Perspektiven Organisationsentwicklung

Vor dem Hintergrund der beschriebenen Komplexität der Aufgaben und Herausforderungen gibt es gute Gründe, sich auch intensiver mit der Organisationsentwicklung des Vereins zu beschäftigen. Es scheint, dass die Aktivitäten des LVPEBW sich eher am Einzelfall ergeben, zu reaktiv sind und ein übergeordneter Plan fehlt. Immer wieder wurden Versuche gemacht entsprechende Übersichten zu entwickeln, aber sie wurden nie ausreichend im Vorstand diskutiert und hatten auf die gegenwärtige Arbeit keinen Einfluss. Es wäre wichtig, hier in Zukunft einen weiteren Schwerpunkt zu setzen, um die Themen, die Gremienarbeit und die Projekte im LVPEBW zu ordnen, die Zuständigkeiten zu klären und zu einer übergreifenden und längerfristigen Strategie zu kommen.
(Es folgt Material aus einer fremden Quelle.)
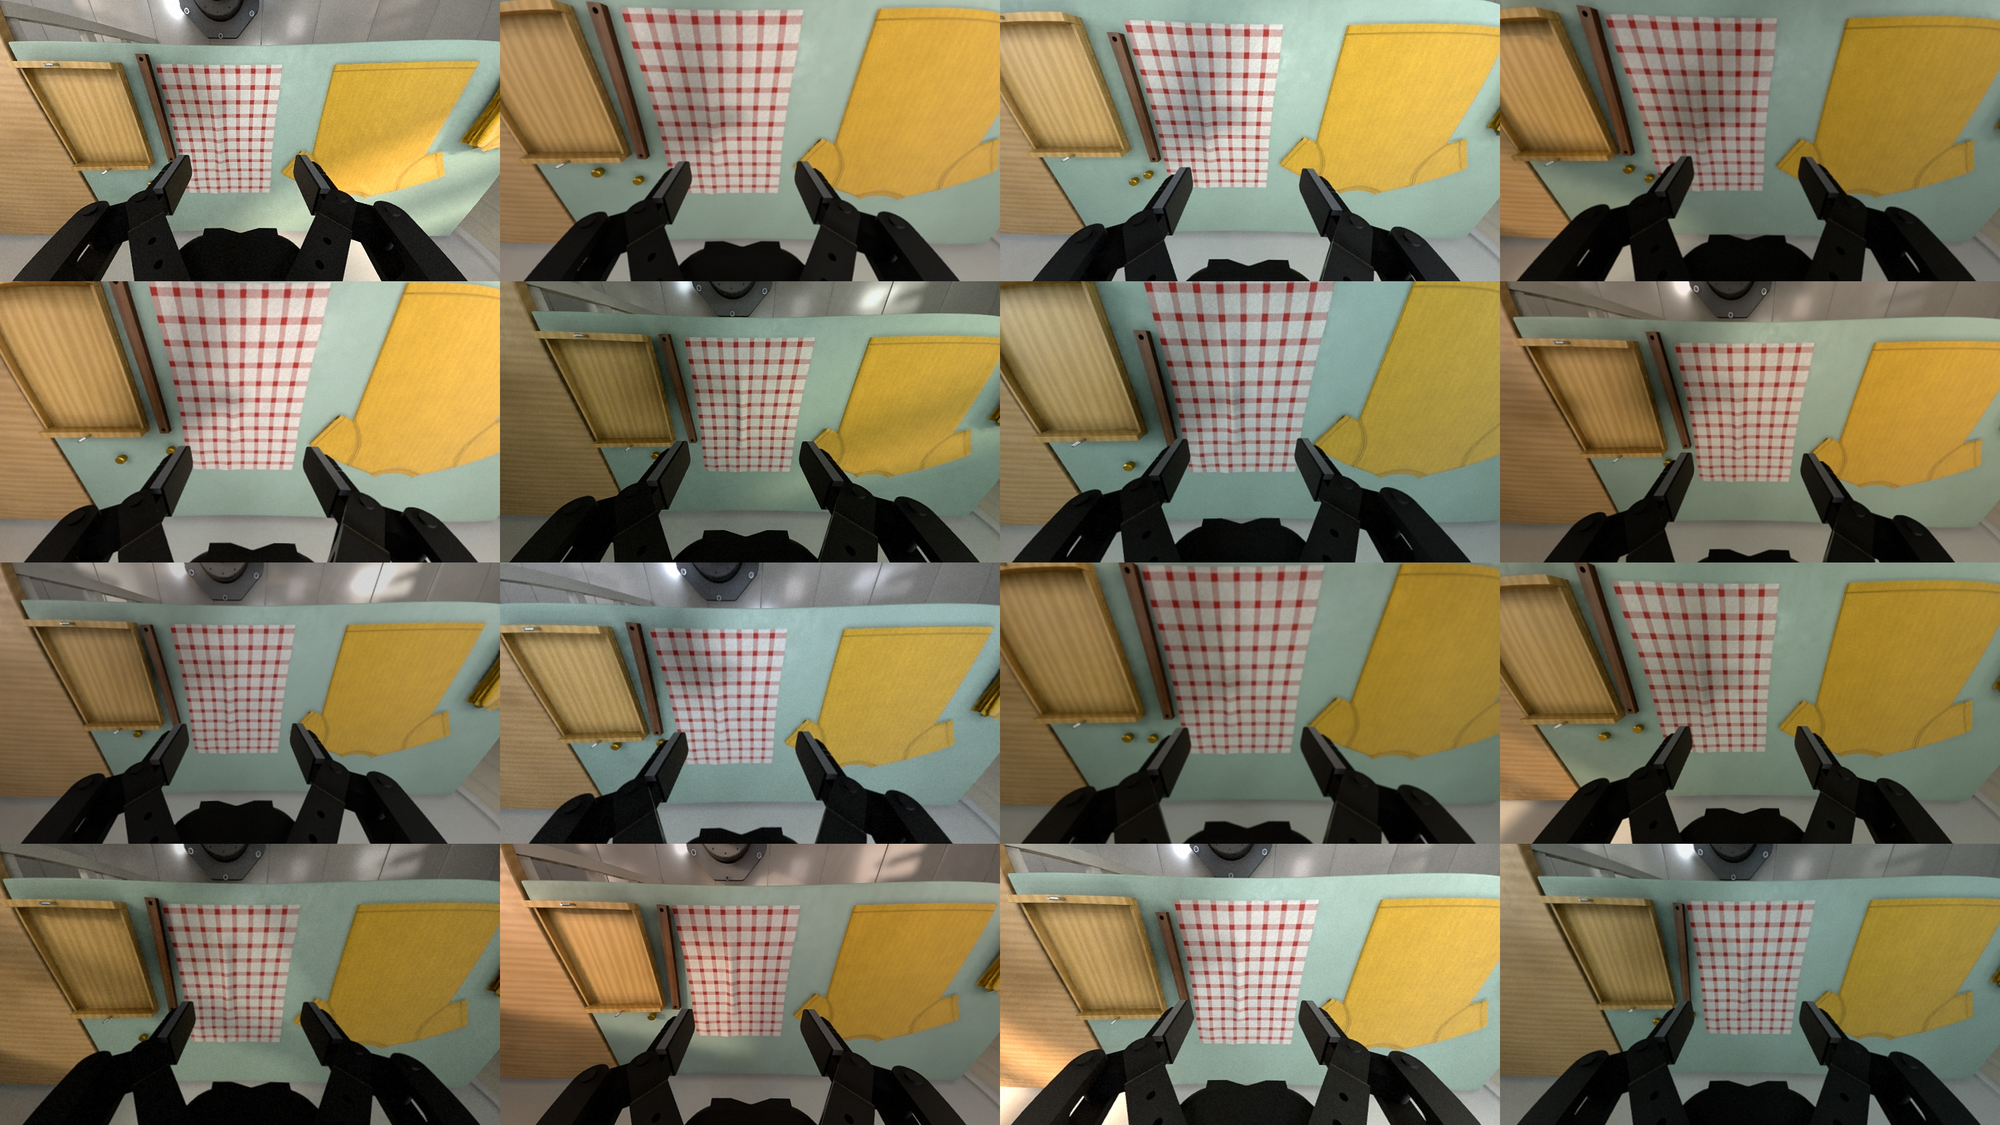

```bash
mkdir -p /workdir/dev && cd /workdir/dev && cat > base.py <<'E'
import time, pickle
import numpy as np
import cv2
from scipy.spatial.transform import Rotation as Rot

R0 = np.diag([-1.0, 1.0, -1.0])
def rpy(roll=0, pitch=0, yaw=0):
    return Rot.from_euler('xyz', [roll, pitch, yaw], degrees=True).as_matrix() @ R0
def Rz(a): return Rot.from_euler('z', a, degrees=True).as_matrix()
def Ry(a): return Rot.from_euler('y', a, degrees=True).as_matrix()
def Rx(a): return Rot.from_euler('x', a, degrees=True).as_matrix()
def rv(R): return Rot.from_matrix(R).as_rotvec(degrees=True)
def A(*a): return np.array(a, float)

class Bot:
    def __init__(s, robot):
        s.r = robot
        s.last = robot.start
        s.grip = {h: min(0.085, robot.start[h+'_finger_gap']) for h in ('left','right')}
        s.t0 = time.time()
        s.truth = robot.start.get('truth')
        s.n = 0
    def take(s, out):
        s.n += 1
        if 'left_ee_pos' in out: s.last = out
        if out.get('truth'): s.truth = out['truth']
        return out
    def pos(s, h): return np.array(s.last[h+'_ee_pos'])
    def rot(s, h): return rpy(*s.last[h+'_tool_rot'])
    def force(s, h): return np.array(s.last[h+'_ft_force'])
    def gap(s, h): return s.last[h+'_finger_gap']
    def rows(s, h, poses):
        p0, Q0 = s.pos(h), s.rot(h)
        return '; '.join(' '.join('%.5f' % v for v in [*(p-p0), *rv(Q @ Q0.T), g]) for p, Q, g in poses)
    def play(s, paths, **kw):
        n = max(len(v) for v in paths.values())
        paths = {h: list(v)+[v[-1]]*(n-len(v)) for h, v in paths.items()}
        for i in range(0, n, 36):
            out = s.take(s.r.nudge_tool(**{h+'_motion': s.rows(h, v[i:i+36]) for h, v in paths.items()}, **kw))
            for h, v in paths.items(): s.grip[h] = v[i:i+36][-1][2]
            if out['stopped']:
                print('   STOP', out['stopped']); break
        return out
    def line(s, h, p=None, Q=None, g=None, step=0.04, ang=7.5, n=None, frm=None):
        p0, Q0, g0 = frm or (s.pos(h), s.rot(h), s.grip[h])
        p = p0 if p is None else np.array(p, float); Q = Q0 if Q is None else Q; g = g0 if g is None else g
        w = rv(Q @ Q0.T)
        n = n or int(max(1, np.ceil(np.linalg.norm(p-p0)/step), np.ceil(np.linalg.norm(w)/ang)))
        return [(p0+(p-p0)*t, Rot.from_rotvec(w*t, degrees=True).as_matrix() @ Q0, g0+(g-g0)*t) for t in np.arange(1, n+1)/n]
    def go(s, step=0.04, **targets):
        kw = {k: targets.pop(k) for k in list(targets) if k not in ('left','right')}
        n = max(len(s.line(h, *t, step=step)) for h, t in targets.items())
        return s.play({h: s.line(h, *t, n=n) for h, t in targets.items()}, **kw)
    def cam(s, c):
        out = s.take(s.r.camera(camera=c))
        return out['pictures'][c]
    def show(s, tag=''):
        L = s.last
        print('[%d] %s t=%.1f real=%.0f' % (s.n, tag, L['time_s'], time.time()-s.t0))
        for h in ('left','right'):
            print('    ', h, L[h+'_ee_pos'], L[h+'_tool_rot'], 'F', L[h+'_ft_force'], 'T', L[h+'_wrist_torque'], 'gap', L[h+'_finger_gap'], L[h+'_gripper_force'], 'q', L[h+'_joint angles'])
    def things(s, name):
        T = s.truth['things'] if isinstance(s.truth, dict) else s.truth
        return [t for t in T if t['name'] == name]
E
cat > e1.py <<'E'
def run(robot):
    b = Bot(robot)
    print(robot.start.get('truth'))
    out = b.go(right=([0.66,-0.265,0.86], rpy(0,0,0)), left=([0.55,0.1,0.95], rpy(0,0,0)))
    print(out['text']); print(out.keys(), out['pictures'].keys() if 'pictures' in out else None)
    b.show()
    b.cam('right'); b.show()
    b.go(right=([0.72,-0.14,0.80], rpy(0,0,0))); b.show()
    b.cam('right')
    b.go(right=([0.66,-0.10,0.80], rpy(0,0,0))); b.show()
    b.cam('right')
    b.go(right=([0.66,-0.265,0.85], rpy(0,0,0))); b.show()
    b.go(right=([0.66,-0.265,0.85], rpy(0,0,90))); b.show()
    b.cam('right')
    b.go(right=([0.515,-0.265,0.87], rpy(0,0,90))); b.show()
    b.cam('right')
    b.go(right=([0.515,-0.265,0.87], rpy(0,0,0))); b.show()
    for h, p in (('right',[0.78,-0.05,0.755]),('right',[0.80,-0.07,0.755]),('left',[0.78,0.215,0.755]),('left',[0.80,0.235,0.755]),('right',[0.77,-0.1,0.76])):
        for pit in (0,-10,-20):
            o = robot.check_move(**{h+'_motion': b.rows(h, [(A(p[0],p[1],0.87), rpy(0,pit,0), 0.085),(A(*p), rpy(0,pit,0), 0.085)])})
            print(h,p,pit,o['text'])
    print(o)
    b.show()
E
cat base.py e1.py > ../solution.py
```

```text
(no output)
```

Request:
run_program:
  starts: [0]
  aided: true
Aufgrund der zahlreichen Einzelthemen, die im LVPEBW bearbeitet werden, kommen grundsätzliche, planerische und organisatorische Aspekte seit langem zu kurz. Die Vorstände sollten sich daher gemeinsam auch Zeit nehmen für die Reflexion ihrer Arbeit. Somit könnten neue Organisationsstrukturen geschaffen, umgesetzt werden und ein längerfristig geplantes Vorgehen erreicht werden. Dazu wäre es sehr vorteilhaft, externe Beratung durch entsprechende Spezialisten einzuholen.

Fazit

Man sieht, vieles ist passiert im LVPEBW in fast 30 Jahren. Viele Themen sind in Bearbeitung. Der LVPEBW ist ein anerkannter Akteur in der Psychiatriepolitik auf Landesebene geworden, der durchaus einen gewissen Einfluss auf das Geschehen auf die Psychiatrie in Baden-Württemberg hat. Aber es ist abzusehen, dass es im LVPEBW wieder Rückschritte geben wird, wenn es nicht gelingt mehr Menschen einzubinden, die sich im LVPEBW engagieren, und diese Mitarbeit dann auch zu koordinieren. Da schließe ich auch Psychiatrie-Fachpersonen mit ein, da es zum Beispiel das Projekt IPAGs gut zeigt, wie fruchtbar und hilfreich es sein kann aktive Fachleute bei komplexen Aufgabenstellungen an der Seite zu haben. Man kann sagen, dass der LVPEBW diesbezüglich derzeit so erfolgreich ist, wie seit Jahren nicht mehr.

Es wird sich zeigen, ob es uns gelingt mit genügend Energie und Zeit diesen Weg weiterzugehen, dann hat der LVPEBW gute Chancen noch mehr Einfluss auf die Entwicklung der Psychiatrie in Baden-Württemberg zu nehmen, um somit sein zentrales Anliegen zu verwirklichen: Die Situation und die Befindlichkeit für Menschen zu verbessern, die Erfahrungen mit psychischen Krisen haben.